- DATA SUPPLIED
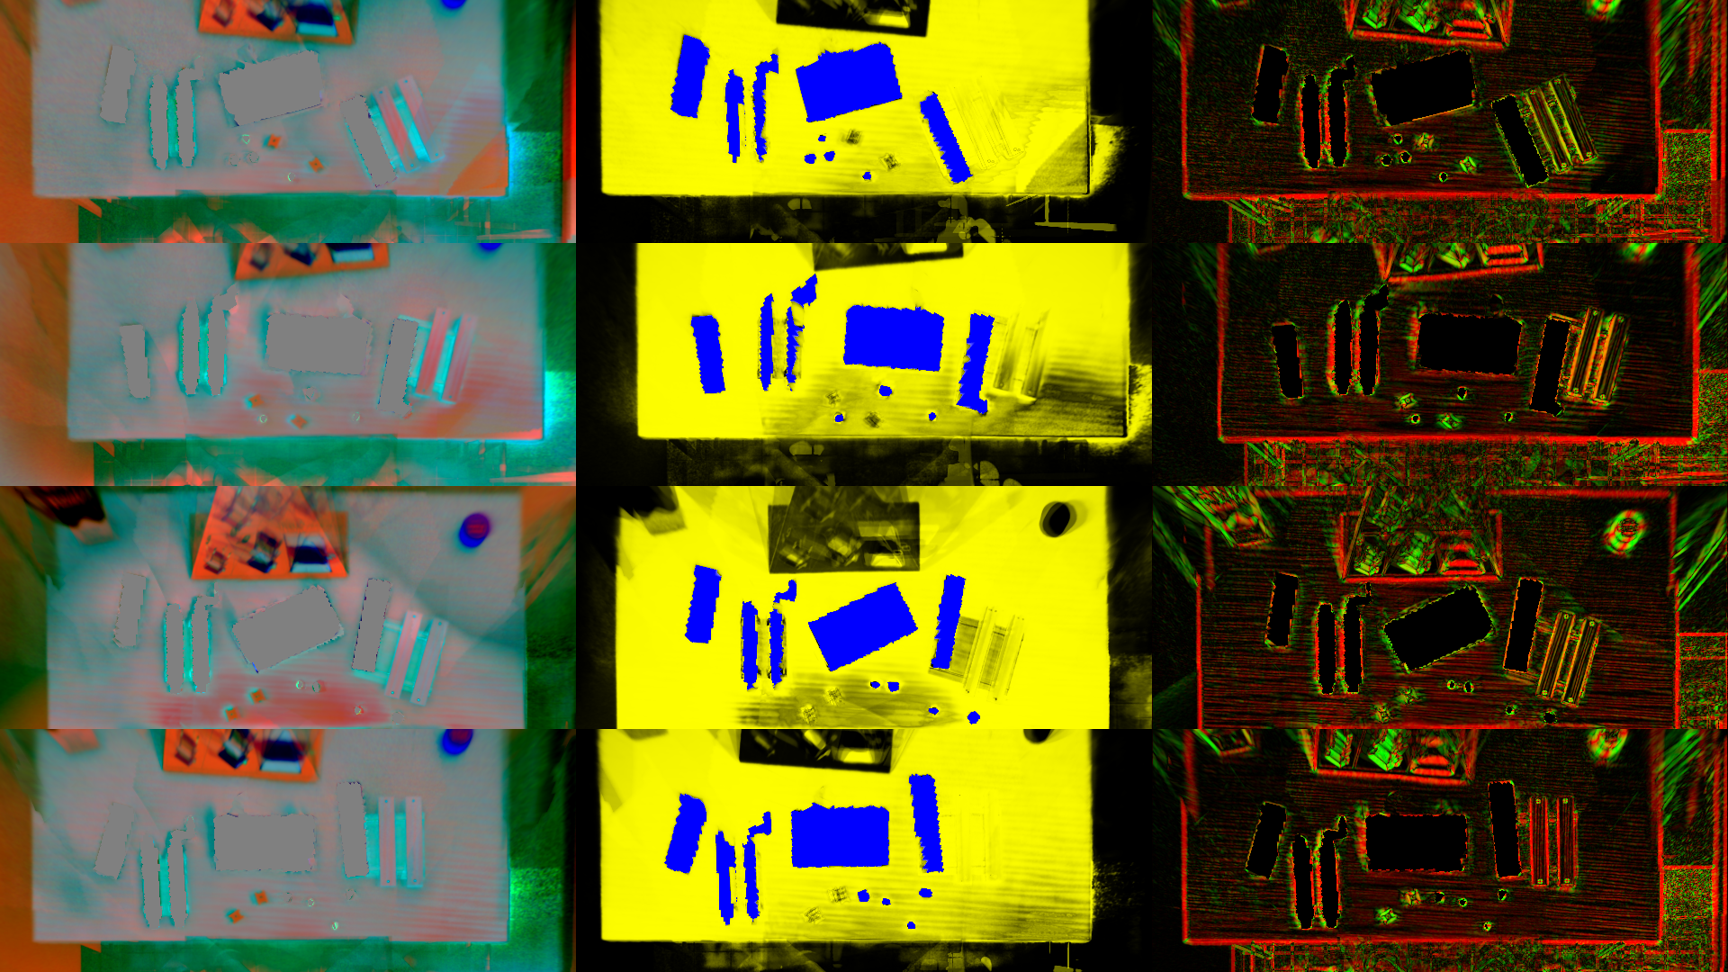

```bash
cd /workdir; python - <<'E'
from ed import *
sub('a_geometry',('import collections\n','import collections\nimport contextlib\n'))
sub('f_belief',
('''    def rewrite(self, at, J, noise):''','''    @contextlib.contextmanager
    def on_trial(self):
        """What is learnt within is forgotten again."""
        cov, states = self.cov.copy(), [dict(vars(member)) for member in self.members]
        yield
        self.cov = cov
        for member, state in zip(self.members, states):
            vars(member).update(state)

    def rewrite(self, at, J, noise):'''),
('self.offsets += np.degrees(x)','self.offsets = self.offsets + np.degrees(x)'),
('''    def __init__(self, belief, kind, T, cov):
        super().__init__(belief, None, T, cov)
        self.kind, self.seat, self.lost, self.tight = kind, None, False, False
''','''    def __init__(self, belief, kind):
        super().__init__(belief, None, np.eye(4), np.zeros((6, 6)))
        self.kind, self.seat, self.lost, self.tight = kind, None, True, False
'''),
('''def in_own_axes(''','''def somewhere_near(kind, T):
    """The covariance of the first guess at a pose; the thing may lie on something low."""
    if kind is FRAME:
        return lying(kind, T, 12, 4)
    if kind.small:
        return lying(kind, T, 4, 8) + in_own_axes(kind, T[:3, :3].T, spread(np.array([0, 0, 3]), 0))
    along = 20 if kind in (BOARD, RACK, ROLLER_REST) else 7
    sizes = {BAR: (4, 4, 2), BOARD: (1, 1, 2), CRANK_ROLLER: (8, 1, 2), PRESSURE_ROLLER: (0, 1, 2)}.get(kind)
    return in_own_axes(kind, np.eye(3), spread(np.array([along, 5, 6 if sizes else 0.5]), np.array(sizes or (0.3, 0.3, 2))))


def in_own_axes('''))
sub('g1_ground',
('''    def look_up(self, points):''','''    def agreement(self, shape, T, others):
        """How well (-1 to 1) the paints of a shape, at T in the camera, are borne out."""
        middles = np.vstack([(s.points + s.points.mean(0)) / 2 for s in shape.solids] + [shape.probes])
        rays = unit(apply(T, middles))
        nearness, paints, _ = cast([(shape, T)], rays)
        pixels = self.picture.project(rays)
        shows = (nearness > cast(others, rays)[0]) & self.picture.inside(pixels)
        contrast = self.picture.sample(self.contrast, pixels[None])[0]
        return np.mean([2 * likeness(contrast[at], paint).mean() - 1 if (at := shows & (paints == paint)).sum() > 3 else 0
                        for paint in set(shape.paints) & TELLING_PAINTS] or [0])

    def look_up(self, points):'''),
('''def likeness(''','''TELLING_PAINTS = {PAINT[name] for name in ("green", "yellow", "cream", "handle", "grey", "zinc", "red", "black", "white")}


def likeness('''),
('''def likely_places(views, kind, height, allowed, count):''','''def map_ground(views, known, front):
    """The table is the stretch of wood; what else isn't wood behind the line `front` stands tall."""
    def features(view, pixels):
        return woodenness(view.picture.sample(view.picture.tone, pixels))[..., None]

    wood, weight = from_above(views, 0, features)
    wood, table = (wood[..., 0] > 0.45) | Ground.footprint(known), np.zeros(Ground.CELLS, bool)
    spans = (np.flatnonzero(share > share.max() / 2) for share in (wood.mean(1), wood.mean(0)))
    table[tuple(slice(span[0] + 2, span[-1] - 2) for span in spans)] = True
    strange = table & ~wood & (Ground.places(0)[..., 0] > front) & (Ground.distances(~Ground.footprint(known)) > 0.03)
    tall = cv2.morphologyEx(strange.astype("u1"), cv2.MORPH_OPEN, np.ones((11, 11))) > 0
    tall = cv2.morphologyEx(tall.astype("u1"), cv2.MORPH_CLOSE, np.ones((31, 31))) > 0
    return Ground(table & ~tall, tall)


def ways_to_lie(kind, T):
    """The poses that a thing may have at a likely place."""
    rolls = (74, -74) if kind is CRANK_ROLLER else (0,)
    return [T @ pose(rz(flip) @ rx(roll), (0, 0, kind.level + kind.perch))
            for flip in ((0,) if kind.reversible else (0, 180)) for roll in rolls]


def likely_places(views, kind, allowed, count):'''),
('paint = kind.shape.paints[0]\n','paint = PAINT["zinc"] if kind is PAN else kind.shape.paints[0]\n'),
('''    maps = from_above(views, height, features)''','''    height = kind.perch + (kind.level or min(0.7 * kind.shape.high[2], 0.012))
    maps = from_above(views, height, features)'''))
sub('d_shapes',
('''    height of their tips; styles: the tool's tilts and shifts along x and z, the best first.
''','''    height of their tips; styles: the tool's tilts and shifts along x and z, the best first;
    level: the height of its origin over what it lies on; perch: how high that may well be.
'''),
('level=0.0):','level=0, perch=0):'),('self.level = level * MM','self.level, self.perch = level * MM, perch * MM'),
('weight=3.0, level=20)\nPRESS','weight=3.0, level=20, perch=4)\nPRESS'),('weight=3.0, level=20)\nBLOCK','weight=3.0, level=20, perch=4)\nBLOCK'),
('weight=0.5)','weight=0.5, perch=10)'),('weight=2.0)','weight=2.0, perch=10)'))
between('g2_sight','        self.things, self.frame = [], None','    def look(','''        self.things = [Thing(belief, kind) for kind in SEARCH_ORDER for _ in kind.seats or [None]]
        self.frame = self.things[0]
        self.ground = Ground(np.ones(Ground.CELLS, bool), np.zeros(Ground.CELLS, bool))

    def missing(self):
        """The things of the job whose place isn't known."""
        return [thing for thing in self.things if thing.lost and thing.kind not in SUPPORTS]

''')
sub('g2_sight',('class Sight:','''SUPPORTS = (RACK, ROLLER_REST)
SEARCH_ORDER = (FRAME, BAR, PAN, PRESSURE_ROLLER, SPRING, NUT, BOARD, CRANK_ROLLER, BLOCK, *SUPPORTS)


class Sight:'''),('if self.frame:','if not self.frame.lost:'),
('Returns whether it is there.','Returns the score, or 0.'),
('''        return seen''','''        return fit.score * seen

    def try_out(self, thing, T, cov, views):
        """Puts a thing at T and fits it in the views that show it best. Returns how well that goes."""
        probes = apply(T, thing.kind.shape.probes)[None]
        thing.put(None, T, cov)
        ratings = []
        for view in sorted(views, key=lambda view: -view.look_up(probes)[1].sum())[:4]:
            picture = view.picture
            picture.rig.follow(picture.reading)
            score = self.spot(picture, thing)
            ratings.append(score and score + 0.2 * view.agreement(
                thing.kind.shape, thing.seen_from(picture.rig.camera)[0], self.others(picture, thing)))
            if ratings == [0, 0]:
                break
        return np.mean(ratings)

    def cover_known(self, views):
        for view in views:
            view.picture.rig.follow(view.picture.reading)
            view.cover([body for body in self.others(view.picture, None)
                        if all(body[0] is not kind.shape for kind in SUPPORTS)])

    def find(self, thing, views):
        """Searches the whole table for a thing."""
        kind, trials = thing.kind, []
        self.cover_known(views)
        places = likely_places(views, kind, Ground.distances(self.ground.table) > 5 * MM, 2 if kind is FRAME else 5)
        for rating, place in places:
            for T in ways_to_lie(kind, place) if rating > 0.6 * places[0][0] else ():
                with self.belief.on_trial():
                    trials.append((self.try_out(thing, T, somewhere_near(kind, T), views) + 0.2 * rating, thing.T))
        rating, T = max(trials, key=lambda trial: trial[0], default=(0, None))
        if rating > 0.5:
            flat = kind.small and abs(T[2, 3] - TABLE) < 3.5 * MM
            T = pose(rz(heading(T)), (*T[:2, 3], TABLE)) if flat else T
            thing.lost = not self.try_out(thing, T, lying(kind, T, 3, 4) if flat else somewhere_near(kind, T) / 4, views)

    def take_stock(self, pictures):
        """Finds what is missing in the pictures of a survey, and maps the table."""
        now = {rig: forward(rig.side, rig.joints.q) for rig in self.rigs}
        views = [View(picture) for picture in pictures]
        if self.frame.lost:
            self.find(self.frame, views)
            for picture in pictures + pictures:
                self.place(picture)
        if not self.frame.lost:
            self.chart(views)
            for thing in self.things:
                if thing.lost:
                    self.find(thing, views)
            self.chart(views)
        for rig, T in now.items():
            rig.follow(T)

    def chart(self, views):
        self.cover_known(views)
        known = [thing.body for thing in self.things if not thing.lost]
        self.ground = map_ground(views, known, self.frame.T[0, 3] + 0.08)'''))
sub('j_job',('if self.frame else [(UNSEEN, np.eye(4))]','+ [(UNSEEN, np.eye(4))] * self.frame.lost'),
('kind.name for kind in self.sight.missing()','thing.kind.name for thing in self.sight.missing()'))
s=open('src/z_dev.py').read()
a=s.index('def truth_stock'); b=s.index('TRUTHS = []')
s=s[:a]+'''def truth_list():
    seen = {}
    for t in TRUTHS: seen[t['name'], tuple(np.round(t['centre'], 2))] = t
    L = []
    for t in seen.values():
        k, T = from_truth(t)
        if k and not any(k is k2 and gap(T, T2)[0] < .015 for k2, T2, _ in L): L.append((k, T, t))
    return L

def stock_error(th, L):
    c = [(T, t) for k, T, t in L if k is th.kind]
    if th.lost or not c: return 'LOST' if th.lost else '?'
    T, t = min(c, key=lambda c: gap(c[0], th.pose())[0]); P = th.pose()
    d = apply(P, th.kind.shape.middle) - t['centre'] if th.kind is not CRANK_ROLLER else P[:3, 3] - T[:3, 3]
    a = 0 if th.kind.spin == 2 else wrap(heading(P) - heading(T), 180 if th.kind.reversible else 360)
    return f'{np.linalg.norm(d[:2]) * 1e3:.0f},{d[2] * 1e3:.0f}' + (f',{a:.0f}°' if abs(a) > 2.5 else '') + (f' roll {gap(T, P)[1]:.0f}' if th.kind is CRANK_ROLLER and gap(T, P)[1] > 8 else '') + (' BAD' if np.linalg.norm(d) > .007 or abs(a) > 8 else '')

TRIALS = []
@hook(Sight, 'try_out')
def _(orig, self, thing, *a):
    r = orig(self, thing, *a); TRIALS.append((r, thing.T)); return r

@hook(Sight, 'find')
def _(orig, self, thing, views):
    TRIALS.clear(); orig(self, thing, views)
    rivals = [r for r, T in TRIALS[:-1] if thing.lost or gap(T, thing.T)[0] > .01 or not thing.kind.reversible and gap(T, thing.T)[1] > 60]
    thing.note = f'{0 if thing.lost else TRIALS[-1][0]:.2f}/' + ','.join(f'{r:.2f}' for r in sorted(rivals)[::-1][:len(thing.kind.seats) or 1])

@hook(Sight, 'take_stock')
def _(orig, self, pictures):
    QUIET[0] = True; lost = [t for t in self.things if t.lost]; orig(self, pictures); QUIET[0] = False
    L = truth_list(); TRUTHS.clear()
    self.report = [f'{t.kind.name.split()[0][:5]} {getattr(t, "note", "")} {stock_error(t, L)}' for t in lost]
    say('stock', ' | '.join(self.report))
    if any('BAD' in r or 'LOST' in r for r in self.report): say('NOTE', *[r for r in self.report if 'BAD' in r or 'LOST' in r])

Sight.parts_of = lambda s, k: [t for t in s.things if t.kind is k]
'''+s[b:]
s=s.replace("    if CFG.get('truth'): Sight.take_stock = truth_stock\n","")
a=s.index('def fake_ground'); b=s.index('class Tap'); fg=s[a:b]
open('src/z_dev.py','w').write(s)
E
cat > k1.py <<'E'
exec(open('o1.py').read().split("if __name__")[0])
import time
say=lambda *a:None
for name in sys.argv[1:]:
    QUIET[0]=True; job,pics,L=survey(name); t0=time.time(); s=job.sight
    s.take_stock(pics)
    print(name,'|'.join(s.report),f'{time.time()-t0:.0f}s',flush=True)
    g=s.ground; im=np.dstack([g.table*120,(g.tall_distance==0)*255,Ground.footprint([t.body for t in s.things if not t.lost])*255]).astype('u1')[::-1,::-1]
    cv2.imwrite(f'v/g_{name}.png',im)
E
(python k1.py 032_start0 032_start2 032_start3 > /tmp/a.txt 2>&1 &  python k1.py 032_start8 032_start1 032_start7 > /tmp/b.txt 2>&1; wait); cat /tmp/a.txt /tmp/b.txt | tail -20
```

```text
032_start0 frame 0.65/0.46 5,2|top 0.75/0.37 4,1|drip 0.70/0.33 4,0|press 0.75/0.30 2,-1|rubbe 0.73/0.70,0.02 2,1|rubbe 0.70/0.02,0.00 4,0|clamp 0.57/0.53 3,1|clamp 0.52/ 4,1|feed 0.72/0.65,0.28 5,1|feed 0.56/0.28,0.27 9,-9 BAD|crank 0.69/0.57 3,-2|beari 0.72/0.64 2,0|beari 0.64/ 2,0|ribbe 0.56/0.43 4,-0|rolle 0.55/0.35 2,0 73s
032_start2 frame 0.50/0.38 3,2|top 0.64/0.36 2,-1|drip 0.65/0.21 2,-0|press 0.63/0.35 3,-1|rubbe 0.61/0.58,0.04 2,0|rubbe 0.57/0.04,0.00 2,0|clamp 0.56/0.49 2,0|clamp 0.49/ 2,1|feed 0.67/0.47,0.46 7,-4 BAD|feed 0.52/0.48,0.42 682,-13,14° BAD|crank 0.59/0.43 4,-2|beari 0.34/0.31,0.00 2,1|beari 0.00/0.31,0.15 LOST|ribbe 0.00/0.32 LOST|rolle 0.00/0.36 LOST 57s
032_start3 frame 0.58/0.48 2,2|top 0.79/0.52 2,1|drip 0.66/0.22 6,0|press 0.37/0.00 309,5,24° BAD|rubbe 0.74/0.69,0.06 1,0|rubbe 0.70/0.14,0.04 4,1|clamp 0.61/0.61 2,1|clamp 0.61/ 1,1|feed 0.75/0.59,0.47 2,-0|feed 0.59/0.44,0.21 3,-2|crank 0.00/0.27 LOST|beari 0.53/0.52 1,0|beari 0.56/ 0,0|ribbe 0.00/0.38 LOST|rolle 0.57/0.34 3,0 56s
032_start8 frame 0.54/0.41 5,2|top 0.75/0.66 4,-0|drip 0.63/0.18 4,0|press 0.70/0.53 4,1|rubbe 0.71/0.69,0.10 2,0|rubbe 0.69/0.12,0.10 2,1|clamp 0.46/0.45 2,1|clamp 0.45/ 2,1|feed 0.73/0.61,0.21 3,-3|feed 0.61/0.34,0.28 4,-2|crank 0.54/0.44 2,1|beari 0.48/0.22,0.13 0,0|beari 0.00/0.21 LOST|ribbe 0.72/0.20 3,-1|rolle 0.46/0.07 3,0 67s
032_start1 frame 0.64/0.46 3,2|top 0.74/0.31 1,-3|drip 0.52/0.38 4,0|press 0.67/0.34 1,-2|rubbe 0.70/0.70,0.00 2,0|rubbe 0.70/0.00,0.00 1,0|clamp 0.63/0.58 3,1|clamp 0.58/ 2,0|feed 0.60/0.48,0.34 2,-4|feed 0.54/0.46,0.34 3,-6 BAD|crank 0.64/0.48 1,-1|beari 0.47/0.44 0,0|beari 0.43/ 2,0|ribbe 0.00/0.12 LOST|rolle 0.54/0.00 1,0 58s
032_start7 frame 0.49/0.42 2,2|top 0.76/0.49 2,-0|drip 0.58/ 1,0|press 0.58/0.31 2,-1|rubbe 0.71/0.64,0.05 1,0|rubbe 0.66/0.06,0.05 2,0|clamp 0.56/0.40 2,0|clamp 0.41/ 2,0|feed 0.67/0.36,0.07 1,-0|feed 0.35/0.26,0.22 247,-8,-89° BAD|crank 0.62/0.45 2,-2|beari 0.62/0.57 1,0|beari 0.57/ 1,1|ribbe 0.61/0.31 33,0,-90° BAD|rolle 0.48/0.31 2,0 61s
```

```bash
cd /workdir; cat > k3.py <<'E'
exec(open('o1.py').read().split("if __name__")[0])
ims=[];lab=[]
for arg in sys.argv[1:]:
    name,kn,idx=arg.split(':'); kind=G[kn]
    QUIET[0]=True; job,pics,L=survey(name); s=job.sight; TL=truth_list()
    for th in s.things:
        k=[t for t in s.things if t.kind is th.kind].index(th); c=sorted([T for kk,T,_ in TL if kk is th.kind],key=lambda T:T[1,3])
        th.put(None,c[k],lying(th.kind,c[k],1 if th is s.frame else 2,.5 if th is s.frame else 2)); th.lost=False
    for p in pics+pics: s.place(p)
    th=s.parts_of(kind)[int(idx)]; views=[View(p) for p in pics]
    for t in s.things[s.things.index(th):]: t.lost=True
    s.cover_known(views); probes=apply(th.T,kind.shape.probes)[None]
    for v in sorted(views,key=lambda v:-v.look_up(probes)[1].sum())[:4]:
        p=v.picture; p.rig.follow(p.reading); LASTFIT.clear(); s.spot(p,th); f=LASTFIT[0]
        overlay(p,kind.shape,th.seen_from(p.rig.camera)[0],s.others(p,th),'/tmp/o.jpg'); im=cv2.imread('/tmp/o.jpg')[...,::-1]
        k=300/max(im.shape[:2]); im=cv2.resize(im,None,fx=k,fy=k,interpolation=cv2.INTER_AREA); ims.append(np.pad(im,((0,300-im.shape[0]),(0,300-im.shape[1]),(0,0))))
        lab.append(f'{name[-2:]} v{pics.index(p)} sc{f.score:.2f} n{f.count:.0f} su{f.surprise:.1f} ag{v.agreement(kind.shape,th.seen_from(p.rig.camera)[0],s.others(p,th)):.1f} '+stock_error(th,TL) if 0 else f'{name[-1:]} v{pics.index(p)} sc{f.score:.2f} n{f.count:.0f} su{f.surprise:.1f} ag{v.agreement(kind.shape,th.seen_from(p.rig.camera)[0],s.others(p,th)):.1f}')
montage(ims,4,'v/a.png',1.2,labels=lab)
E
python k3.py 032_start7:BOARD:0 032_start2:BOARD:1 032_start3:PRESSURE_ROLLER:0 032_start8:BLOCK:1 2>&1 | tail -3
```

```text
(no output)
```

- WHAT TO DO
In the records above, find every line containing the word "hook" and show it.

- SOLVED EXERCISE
@hook(Sight, 'try_out')
@hook(Sight, 'find')
@hook(Sight, 'take_stock')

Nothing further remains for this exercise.